「この何か月で、今までの俺の堕落した生活を全部清算した。
バンドも脱退したよ。
それは、麻里に言われたからじゃない。
俺自身がちゃんと自分と向き合って、自分で決めた事。
ま、今まで俺におんぶにだっこだったメンバーには悪かったけど…
でも、俺にとってもいい機会だった。
麻里が言うように、夢や希望をバンドに抱いてたわけじゃなかったから。
という事で、俺は俺に与えられた仕事にちゃんと向き合う。
そんな俺をちゃんと見てほしい」
凛様は私に何を求めているの…?
凛様の言葉に込められた想いが正直過ぎて胸が苦しい。
「同じ家の下に暮らしている状況で、麻里につき合ってなんて今は言えないのはよく分かってる。

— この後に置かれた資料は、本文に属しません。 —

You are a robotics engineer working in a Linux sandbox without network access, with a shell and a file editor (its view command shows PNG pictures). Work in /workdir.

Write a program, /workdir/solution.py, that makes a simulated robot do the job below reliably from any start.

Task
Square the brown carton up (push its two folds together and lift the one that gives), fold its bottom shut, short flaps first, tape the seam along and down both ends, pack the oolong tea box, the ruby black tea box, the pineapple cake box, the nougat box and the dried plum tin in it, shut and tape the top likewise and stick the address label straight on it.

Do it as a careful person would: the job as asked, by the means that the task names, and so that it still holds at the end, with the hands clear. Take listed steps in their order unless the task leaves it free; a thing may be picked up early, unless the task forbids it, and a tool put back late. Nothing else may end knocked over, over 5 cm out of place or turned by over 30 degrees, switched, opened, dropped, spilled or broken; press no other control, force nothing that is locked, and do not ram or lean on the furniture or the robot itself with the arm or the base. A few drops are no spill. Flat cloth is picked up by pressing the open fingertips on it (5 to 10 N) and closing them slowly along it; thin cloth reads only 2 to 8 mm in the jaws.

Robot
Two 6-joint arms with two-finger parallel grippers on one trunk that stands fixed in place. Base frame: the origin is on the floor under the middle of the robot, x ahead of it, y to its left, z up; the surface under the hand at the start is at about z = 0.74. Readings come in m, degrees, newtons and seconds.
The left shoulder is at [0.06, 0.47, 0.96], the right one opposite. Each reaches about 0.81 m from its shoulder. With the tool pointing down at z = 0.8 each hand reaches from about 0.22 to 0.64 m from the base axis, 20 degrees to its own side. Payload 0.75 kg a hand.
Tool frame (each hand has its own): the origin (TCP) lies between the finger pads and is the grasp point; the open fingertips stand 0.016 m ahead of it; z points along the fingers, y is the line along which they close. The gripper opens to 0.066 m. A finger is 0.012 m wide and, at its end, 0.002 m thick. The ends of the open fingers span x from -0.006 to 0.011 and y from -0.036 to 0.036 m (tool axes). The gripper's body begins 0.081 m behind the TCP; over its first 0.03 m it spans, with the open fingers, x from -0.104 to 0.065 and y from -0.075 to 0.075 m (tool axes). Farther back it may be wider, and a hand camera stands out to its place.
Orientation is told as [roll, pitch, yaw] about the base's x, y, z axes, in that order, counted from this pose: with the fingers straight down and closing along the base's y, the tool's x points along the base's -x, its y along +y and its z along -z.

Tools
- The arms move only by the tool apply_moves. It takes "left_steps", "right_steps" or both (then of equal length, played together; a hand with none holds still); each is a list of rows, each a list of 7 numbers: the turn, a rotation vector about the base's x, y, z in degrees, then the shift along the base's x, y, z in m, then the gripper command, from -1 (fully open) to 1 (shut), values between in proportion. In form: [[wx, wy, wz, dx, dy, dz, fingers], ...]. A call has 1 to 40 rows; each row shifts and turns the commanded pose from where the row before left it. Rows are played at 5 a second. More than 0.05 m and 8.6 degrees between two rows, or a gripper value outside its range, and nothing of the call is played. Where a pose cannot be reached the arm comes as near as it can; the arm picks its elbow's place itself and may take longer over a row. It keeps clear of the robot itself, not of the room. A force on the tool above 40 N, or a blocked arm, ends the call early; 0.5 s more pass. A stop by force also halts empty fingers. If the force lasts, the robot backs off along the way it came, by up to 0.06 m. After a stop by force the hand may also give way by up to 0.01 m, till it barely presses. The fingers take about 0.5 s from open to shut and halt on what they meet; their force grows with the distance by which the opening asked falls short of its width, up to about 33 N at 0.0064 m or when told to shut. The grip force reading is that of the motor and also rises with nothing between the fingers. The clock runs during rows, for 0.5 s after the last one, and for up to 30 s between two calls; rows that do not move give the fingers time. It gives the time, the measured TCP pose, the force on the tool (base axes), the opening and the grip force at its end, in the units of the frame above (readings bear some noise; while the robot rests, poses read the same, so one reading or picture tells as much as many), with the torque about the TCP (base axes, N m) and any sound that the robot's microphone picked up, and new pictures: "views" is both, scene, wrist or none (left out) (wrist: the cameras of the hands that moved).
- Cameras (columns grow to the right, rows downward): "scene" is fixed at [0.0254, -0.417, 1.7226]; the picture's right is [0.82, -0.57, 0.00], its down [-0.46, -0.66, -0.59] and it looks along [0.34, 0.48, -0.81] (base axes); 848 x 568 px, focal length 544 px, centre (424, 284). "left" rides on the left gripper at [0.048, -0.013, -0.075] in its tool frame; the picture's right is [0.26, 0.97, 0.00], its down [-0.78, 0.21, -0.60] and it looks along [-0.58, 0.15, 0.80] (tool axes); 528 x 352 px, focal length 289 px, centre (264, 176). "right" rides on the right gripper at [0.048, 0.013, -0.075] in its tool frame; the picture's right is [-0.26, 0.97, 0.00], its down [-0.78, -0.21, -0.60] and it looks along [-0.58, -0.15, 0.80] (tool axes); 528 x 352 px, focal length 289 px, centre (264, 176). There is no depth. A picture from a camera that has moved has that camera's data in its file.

ちゃんと働いて、仕事や生活に余裕ができたら、この家を出てマンションを借りる予定だから、その時にちゃんと告白するよ。
俺とつき合ってほしいってね」
私は瞬きもせずに凛様の顔を見ていた。
瞬きしたら涙が落ちてしまうから、そんな私を凛様に見られたくない。
「麻里? 返事は?」
私はハッとしてキョロキョロしてしまう。
「返事…?」
凛様はクスッと笑った。
その穏やかな笑顔は、必ず私をものにするという自信に満ちた余裕の笑顔。